The arena size is going to dictate what the pattern size is. You need to have a large arena to have a standard pattern, because it is a large pattern. The majority of arenas are not big enough to accommodate that. And indoor arenas certainly are not anywhere near close to a standard pattern.
So some NBHA's may use the standard pattern size if the arena size allows, but most don't. Just because it is NBHA doesn't make it anything special. The pattern size is just like any other barrel race where the arena size determines the pattern size.
The current world record on the WPRA standard pattern is a 16.643 by Nicole Aichele and her horse Biankus French Girl.
Compare that to the current world record at the National Finals Rodeo in Las Vegas (very small indoor arena) where Sherry Cervi and Stingray just set it this past year at a 13.49 seconds. The arena are the NFR is:
---60 feet 10 inches from barrel 1 to barrel 2
---69 feet 8 inches from barrel 1 or 2 to barrel 3
---12 feet to the electric eye
So my point is, there is NO way that you can compare Sherry's run to Nicole's run because they were ran on two different size patterns.
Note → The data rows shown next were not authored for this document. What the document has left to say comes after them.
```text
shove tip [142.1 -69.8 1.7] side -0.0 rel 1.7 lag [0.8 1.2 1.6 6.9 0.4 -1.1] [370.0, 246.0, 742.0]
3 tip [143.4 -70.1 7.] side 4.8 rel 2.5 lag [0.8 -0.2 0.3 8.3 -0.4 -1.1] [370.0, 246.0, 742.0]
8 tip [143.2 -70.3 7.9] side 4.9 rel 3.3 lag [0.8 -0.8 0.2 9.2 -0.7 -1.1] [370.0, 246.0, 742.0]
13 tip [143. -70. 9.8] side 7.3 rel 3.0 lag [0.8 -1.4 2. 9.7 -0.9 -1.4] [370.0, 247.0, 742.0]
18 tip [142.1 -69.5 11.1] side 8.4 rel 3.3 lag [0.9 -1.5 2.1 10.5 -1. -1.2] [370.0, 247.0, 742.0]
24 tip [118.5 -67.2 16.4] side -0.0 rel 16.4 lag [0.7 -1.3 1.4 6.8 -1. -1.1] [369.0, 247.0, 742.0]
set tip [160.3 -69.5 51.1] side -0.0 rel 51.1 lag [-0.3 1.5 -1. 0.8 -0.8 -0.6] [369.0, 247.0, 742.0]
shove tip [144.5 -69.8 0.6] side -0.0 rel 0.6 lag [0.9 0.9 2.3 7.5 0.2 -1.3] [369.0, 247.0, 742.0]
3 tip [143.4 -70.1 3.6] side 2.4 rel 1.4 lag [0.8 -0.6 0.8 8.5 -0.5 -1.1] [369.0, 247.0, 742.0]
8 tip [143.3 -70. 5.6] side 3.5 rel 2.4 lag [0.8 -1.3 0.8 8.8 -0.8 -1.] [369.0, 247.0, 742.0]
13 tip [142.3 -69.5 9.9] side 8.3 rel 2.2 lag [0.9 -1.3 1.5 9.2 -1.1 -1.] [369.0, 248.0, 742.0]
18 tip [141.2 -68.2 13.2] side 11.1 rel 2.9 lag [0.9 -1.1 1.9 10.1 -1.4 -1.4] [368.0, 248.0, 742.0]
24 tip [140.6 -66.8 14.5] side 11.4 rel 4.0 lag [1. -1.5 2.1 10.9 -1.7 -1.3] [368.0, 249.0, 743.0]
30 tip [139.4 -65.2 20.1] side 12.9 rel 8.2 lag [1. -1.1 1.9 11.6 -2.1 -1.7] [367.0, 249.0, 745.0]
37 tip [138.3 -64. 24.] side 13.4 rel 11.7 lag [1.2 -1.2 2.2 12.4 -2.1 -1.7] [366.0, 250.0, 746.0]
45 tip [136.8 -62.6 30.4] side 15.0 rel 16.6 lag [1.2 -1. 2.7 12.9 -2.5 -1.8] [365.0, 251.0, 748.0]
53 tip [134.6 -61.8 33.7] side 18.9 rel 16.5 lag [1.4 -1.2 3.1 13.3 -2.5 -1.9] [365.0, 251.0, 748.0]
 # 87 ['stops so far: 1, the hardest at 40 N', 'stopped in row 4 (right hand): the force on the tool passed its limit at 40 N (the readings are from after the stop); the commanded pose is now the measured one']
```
I agree, it takes time. You have to condition your horse, let alone get the pattern to be more fun. I race against co-workers for fun, and so far my best has been 20 seconds on a TWH mare ... pretty sure I cheated (I was against a lazy Missouri Trotter gelding and a Barrel trainee Mustang mix) because this mare is naturally pretty frisky and quick. Lol Not sure of the size of the pattern, outside of it's fairly small compared to the outdoor one we run in a side pasture in the warmer months.
In addition, make it fun. I think the most important thing is to not do the pattern too much! We usually run them 3 times; practice, and then 2 timed. After that we move on to other exercises: small jumps, pole bending, and simple roaming the arena. My friend Sarah and I also recently began to "race" our horses (an adaptation of the key hole race; we race down and go around a single barrel, each of us on the left side of our barrel, round it and come home on the opposite side). There have also been times where we bring our horses in and simply walk and trot them through all of this.
Don't expect a gold medalist in a few weeks. It takes a lot of time to get a "good" barrel horse. (:
There is SO much more involved in barrel racing than just a whippin' and a spurrin' around 3 cans as fast as you can. Which is why entire books and hours upon hours of DVD footage has been devoted to just get a small understanding of the sport.